Sunday 20 December 2009

Warning, Warning! What is the point of Local Plan?

Over the last few years something that APTSec has become increasingly concerned about is, why do we have development plans?

Look at the Inverness Local Plan (ILP) for instance.

A draft of this plan was put out to a statutory period of 12 weeks of public consultation in 2001 and the draft garnered - so councillors were officially told in 2002 - some 800 responses covering 2000 issues. By 2003 the ILP was at 'Draft Deposit with Modifications' stage and the ILP was examined subsequently by Public Inquiry (April to July 2004). The ILP wasn't adopted until March 2006.
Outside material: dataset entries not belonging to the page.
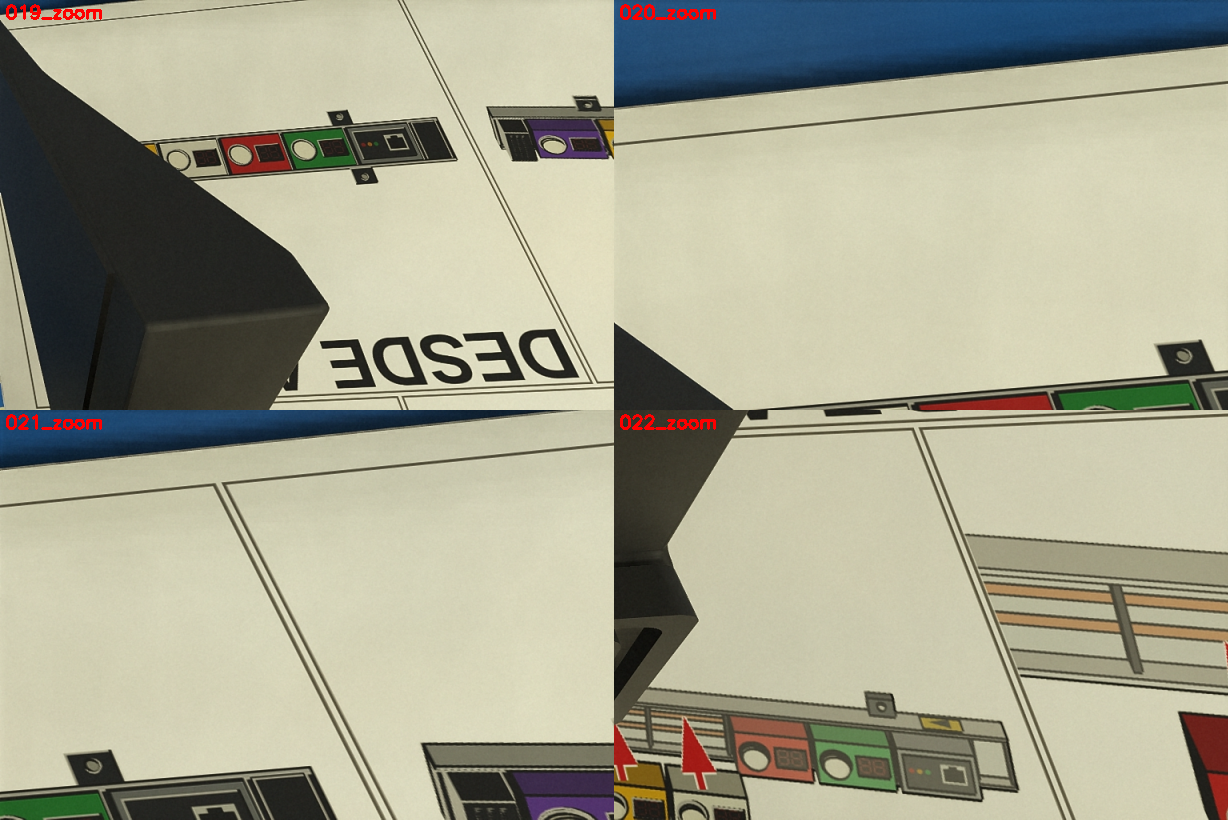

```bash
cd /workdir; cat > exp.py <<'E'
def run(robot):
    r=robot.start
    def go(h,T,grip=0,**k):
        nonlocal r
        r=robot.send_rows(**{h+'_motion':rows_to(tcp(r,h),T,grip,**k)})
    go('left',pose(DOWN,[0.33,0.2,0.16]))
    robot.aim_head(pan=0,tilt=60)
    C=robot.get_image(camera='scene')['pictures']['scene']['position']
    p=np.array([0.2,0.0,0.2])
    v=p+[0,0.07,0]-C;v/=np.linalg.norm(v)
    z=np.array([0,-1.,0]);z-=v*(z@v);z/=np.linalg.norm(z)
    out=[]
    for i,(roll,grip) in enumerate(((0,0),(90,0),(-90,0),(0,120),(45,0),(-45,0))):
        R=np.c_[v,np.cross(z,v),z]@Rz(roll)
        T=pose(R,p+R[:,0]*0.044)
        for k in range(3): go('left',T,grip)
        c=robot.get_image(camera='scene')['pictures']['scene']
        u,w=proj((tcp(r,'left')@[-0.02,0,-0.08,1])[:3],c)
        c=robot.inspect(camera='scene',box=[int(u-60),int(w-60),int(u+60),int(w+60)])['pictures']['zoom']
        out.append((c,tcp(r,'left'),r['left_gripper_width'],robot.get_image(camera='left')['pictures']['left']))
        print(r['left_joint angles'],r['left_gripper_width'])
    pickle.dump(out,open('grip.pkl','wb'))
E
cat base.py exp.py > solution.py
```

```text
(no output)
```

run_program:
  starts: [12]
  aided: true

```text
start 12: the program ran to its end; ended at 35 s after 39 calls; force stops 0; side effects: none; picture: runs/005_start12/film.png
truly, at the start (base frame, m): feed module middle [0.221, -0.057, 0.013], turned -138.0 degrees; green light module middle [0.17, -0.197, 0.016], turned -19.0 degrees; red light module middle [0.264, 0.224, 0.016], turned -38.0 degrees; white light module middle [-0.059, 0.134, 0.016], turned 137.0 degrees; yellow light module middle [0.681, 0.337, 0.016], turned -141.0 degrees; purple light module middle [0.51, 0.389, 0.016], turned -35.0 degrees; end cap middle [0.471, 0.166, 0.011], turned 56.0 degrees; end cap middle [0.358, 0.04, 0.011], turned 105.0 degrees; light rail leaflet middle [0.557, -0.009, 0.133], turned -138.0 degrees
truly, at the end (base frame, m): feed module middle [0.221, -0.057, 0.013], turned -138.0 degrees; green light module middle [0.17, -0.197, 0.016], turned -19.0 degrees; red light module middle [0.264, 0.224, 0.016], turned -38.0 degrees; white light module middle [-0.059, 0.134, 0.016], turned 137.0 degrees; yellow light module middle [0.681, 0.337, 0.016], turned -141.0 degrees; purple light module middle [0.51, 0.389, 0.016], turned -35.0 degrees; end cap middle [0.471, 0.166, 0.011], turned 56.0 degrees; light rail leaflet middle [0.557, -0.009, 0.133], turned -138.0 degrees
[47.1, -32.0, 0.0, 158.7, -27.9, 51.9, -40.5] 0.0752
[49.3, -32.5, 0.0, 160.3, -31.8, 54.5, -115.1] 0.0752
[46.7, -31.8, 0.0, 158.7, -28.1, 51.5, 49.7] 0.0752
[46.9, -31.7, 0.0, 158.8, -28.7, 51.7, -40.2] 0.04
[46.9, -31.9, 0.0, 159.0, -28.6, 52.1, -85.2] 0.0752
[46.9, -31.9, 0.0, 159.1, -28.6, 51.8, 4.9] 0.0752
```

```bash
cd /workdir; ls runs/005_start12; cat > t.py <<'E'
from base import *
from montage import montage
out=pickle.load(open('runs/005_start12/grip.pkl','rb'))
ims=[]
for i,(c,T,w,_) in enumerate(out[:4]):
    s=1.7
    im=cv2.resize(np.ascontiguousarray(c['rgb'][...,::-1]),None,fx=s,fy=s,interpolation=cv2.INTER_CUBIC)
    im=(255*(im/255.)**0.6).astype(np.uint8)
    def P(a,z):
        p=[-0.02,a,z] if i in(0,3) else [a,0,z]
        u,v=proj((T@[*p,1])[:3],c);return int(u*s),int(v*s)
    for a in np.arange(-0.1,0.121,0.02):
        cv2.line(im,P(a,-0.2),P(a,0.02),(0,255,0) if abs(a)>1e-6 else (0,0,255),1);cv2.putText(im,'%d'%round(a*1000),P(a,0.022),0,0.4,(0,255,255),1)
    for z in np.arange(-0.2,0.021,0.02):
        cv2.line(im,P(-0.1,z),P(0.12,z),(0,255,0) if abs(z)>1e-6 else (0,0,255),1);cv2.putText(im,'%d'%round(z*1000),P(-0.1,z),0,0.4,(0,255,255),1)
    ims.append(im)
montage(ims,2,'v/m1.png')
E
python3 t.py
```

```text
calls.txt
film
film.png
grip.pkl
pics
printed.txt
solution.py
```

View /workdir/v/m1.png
However sometime during this period of statutory consultation ideas were emerging through the Inverness City Vision, for the A96 Corridor in particular.

This non-statutory 2003 City Vision document is the only document that I have found which mentions the vast rate of growth planned for the area to the East of Inverness - 30,000 people to reside in a 'series of new communities'. Both the Highland Structure Plan and the Inverness Local Plan do mention the A96 Corridor, but not this level of growth and I would suggest to the reader that they do their own 'compare and contrast' exercise to see just what each of these documents say with respect to the A96 Corridor. (APTSec has already posted a few times on this blog regarding the details in these documents). There is certainly no clear signal in the ILP that there was an intention to prepare a master plan for the whole corridor; very specific detail as to the preparation of a master plan for the airport (click here and go to page 54) is shown in the ILP, but not for the Corridor.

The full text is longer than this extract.